Xhafa pricked up his ears. This was the first time the Syrian had come close to defining the goal of his plan—a plan he had been forced to go along with if he wanted to continue the very profitable arrangement he had with the Syrian. A powerful incentive, since this arrangement had provided him with capital and influence in exchange for a third of his smuggling operation. Now Xhafa’s small fleet of new and larger planes were filled with the Syrian’s mysterious cargo as well as Xhafa’s stolen girls.
“Just what are those secrets?”
“Enough criminal dirt and serious indiscretions to take control of his worldwide constellation of politicians and security officers.”
Xhafa would have staked his life on the fact that the Syrian was not telling the truth or, at least, not the whole truth, but he let it go because, humiliatingly, there was nothing he could do. The hard truth was that he felt like a child beside this man, this monument to power.
The rain beat down hard against the reinforced metal top and the landscape outside was gray and hazy, like a painting whose colors had run together. They had been joined by a phalanx of motorcycle police fore and aft, the caravan cutting a swath through the streets with the seething din of war.
The Syrian shifted again, the aura of his power rippling outward, filling the entire vehicle so completely that Xhafa could scarcely draw breath.
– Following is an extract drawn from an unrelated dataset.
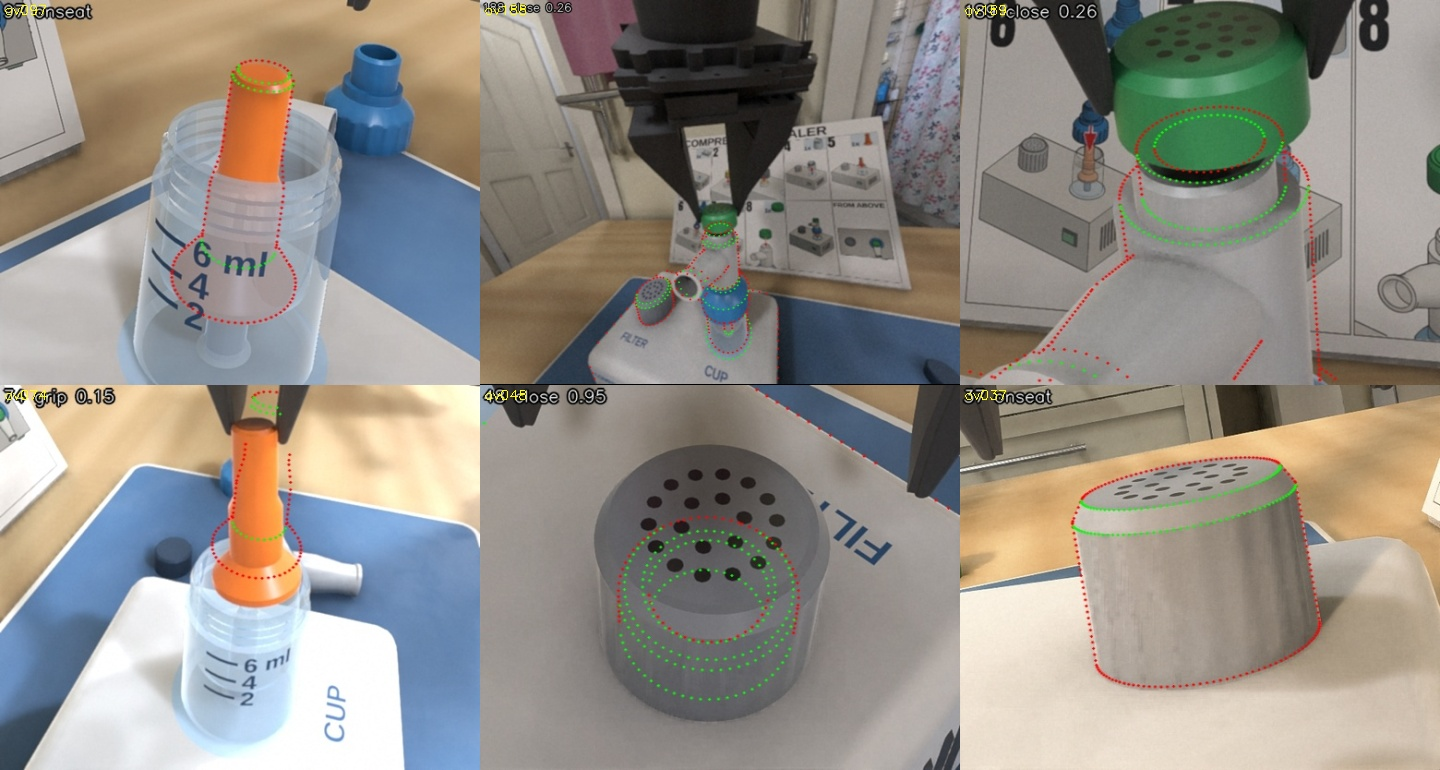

“And as to the other part of your mission…?” The Syrian let his last words hang between them like an implied threat.
“Arjeta Kraja is dead,” Xhafa said. “I killed her with my own hands.”
* * *
“THE LAST time I saw Naomi Wilde?”
“That’s what I asked.”
Peter McKinsey shifted in his chair. It was a stiff chair with one of those minimalist backs guaranteed to make you more uncomfortable the longer you sat in it. He was downtown at Metro Police HQ, in a separate suite of offices reserved for the Violent Crimes Unit.